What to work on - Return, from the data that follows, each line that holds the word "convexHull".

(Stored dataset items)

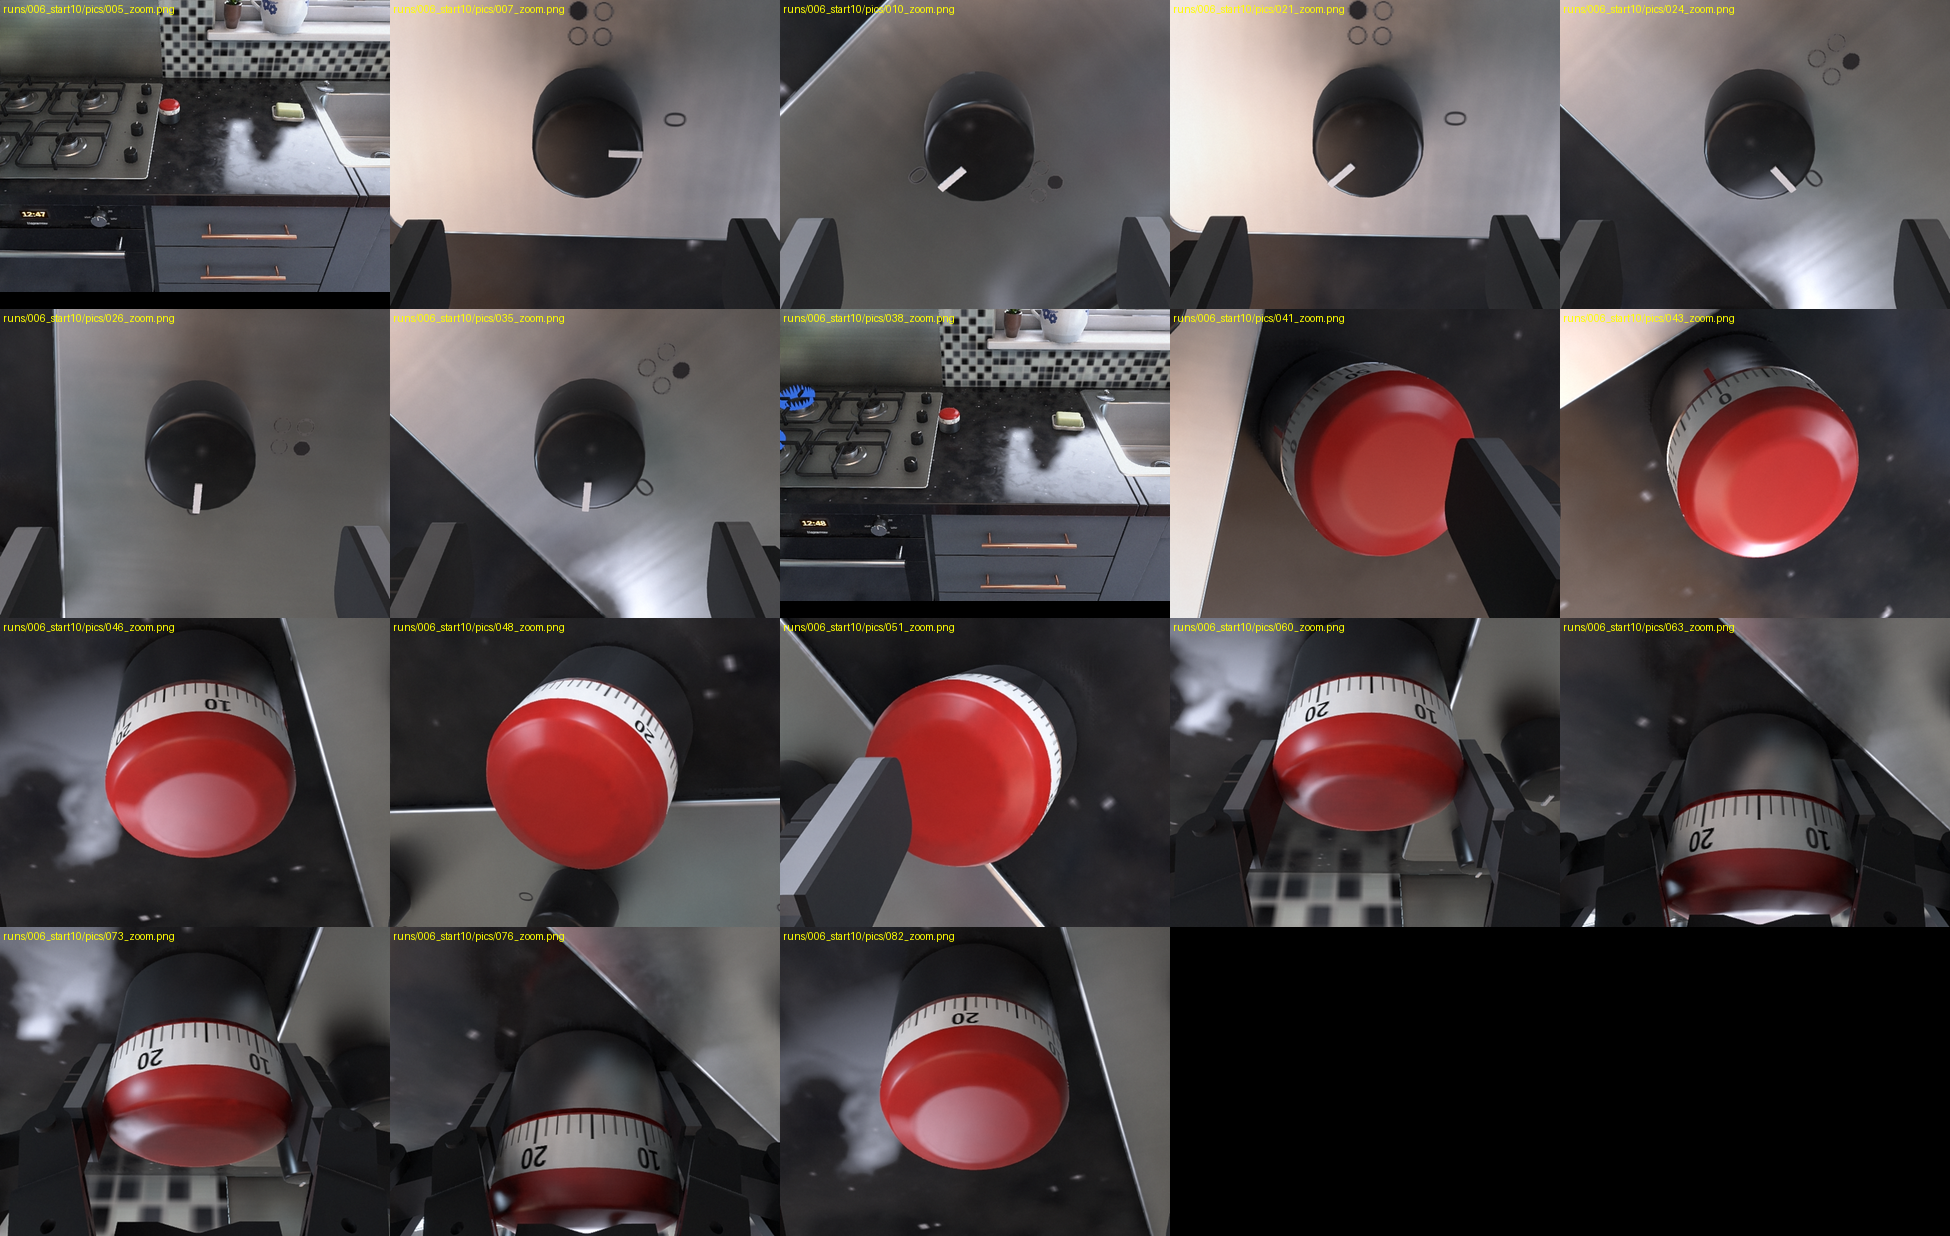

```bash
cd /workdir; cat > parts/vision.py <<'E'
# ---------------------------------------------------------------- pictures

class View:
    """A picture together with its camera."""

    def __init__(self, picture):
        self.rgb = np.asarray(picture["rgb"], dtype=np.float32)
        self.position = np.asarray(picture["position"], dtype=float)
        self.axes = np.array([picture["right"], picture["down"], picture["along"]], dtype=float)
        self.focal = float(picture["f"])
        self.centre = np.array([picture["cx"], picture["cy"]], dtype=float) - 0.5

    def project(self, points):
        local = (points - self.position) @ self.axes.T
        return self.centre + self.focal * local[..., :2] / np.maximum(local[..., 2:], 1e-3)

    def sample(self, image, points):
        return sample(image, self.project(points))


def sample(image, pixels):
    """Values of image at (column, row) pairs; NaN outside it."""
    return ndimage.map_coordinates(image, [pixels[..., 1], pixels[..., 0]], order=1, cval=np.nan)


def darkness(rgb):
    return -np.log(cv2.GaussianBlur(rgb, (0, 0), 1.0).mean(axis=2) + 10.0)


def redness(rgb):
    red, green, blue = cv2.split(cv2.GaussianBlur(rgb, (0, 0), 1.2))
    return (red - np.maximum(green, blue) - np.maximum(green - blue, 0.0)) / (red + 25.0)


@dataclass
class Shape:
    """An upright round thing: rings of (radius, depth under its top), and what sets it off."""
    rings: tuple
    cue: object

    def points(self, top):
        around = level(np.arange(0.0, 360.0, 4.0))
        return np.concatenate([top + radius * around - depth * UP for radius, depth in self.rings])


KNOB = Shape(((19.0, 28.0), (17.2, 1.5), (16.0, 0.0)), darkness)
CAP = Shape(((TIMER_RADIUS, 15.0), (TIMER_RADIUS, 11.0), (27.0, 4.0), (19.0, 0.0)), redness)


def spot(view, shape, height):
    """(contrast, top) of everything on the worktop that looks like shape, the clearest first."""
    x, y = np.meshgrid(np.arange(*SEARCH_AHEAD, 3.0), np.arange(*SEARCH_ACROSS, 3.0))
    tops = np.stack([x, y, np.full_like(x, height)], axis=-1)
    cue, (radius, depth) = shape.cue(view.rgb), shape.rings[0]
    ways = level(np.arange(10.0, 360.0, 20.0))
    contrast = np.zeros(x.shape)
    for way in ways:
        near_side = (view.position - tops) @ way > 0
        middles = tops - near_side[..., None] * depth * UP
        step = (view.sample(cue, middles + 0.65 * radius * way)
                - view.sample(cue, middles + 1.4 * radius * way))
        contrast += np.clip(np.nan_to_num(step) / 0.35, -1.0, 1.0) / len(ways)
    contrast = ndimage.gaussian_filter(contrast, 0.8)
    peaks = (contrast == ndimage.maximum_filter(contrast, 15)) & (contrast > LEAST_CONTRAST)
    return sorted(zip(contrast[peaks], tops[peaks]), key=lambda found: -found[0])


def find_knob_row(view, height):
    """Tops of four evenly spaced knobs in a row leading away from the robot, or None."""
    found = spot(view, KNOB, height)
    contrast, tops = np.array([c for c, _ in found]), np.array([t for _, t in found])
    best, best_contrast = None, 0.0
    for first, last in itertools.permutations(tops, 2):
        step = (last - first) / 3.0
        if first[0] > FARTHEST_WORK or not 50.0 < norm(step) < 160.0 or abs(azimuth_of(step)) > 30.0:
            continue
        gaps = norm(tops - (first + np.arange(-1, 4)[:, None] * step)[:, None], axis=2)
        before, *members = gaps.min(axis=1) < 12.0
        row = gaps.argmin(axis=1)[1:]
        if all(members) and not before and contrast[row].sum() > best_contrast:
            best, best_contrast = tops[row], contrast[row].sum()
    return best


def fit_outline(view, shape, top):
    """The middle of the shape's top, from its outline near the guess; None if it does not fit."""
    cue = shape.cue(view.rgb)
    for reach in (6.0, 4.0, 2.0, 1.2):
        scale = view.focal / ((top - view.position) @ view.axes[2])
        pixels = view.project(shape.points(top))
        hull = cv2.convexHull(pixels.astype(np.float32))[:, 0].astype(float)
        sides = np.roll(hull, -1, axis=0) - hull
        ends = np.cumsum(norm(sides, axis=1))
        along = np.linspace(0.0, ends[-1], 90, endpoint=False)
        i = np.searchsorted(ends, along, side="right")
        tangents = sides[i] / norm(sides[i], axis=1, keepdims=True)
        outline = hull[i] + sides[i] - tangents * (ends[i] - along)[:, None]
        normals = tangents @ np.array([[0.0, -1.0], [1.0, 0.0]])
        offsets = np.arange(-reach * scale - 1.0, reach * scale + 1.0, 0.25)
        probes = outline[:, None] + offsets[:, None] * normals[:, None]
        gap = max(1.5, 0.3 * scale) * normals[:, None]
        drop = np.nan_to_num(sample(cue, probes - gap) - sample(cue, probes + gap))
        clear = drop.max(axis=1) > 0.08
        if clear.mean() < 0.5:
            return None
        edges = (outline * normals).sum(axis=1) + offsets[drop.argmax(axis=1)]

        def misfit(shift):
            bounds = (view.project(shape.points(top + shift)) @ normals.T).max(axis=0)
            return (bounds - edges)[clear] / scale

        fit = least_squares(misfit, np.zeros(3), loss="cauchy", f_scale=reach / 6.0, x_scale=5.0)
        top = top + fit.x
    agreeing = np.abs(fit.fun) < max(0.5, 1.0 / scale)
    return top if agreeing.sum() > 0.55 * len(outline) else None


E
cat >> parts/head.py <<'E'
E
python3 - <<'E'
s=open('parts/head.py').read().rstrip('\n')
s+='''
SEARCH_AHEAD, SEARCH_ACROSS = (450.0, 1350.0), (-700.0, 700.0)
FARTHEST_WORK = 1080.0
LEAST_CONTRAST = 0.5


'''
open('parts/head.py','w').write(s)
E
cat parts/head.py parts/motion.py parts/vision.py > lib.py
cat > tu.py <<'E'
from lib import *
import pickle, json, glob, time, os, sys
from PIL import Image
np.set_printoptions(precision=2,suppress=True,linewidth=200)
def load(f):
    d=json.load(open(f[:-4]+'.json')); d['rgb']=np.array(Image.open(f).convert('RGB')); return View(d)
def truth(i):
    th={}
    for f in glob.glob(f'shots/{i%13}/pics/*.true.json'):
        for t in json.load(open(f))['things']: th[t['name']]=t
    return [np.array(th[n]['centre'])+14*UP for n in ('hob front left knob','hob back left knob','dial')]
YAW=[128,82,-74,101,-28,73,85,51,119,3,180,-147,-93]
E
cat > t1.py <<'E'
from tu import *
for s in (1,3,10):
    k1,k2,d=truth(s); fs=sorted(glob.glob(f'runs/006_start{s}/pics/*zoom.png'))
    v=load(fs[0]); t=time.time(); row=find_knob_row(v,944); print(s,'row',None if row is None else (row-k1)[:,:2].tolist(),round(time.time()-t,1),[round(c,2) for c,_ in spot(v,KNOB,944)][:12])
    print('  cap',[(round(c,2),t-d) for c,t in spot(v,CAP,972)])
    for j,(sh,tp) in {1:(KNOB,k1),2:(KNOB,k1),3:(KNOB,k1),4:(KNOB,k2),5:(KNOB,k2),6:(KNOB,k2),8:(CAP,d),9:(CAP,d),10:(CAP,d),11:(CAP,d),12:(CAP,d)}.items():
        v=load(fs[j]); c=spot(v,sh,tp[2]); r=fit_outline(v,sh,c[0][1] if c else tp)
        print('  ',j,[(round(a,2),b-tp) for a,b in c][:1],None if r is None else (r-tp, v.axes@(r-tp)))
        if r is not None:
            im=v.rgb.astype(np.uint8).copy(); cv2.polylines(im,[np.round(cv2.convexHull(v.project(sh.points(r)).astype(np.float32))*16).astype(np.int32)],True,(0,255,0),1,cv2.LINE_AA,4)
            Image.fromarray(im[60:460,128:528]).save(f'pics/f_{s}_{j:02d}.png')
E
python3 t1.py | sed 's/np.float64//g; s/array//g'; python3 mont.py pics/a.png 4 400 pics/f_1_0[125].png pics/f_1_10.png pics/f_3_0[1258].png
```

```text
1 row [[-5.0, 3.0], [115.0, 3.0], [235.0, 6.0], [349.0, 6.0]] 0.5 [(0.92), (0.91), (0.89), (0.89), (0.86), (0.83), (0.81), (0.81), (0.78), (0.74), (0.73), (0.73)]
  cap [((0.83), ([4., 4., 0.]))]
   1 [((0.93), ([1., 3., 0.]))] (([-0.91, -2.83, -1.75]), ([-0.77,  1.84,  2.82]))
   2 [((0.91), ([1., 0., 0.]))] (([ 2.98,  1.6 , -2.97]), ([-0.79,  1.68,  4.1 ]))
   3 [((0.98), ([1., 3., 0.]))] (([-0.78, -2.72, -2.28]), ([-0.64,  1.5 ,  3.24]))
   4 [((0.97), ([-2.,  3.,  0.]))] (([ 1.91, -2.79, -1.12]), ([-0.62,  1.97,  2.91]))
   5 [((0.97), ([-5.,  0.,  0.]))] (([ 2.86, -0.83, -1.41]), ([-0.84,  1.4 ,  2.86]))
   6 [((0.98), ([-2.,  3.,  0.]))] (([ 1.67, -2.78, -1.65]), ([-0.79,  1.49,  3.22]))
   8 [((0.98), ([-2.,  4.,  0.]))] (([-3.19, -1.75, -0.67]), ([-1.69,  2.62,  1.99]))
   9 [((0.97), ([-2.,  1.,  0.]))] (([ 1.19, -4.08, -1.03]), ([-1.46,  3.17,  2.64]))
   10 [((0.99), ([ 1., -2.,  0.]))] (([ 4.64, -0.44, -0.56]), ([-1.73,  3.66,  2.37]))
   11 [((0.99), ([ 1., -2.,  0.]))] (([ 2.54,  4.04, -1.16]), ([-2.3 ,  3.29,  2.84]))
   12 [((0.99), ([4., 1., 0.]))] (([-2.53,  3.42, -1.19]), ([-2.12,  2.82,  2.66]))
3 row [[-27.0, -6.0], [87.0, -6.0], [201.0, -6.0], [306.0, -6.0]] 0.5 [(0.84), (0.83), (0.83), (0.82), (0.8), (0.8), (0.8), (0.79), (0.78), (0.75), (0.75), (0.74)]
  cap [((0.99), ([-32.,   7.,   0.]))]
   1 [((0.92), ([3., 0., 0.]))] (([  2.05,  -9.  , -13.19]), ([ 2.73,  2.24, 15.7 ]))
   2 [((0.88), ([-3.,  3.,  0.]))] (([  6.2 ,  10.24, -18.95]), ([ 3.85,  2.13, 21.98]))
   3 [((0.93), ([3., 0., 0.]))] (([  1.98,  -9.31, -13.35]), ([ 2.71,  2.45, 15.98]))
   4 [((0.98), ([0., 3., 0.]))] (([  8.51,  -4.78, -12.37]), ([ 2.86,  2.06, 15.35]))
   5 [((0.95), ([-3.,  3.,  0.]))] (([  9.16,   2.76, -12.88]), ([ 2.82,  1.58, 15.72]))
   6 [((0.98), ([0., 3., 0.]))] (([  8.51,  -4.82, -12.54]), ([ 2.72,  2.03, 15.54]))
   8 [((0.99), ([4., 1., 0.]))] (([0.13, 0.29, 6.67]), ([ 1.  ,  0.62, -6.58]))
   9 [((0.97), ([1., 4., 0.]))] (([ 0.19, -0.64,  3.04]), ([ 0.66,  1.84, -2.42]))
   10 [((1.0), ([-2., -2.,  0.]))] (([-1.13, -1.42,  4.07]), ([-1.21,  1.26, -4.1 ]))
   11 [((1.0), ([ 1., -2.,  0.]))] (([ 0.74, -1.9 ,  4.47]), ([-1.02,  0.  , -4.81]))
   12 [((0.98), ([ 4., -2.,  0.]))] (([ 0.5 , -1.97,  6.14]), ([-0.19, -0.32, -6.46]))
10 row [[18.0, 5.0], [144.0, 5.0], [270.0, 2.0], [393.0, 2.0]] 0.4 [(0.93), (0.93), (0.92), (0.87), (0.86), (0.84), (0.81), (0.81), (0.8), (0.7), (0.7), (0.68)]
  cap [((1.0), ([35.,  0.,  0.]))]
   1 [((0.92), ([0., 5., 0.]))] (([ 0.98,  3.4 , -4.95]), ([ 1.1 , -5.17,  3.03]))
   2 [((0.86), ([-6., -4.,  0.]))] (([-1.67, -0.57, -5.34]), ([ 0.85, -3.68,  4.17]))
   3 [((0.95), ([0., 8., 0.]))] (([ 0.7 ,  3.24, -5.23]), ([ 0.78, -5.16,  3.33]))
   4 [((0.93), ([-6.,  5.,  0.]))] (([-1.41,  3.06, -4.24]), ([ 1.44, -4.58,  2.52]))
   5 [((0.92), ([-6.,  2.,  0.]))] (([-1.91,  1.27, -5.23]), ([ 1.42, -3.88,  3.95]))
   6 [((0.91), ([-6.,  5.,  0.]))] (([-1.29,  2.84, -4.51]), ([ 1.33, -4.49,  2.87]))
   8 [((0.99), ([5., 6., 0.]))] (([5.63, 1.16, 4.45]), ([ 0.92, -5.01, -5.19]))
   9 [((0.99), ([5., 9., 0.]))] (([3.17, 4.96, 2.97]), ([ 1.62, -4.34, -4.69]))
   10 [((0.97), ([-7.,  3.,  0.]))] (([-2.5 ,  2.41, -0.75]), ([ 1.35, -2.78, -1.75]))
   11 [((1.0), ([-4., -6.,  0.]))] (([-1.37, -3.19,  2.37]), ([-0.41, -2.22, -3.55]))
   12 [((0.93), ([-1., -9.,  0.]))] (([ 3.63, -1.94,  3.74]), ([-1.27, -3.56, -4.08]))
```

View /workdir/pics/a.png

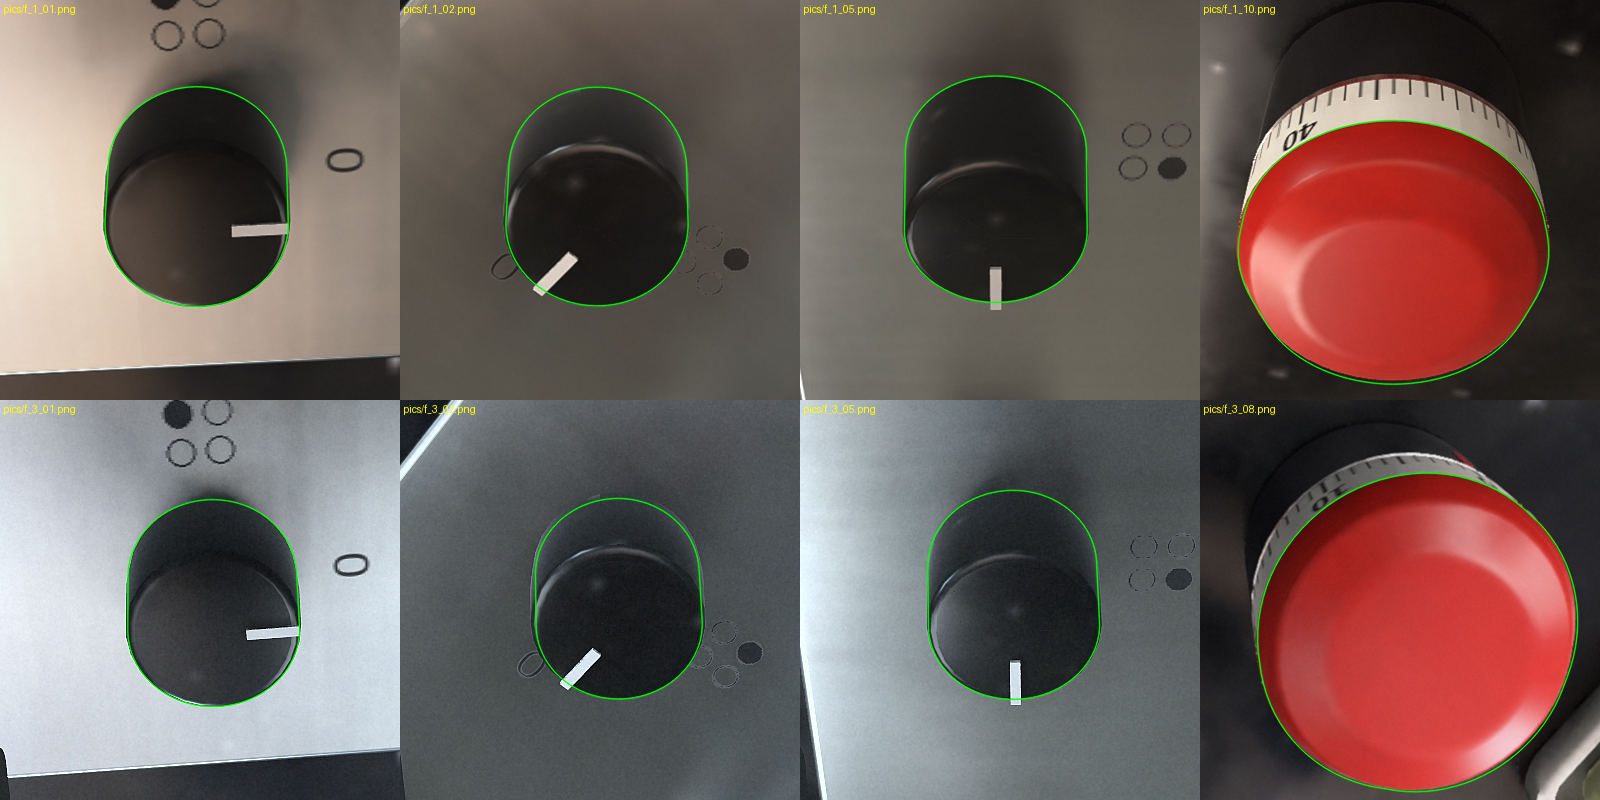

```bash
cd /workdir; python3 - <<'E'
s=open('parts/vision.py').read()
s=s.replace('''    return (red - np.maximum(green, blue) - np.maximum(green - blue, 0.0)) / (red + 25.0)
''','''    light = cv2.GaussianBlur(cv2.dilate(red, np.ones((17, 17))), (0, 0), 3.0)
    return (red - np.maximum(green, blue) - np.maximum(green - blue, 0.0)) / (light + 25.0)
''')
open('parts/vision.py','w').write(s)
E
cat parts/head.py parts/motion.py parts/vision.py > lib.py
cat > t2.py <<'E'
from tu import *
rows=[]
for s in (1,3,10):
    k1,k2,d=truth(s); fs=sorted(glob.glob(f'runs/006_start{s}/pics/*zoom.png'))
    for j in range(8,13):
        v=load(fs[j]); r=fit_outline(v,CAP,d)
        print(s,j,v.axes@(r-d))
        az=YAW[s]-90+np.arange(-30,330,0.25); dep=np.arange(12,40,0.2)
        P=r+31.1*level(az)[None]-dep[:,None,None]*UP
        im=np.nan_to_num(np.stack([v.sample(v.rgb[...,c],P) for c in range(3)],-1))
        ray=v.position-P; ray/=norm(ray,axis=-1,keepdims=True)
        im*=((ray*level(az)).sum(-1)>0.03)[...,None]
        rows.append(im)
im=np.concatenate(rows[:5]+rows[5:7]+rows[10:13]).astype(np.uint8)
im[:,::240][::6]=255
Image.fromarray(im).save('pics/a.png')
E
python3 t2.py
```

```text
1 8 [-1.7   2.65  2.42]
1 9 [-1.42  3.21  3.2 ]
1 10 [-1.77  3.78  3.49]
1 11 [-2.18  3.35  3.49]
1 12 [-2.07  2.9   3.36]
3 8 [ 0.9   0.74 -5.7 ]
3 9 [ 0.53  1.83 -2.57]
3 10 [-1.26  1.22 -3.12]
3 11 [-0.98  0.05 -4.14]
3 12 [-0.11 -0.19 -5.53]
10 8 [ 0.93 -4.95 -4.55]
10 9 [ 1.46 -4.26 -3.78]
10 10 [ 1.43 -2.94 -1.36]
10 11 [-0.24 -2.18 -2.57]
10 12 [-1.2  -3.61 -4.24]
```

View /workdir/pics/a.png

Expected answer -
        hull = cv2.convexHull(pixels.astype(np.float32))[:, 0].astype(float)
            im=v.rgb.astype(np.uint8).copy(); cv2.polylines(im,[np.round(cv2.convexHull(v.project(sh.points(r)).astype(np.float32))*16).astype(np.int32)],True,(0,255,0),1,cv2.LINE_AA,4)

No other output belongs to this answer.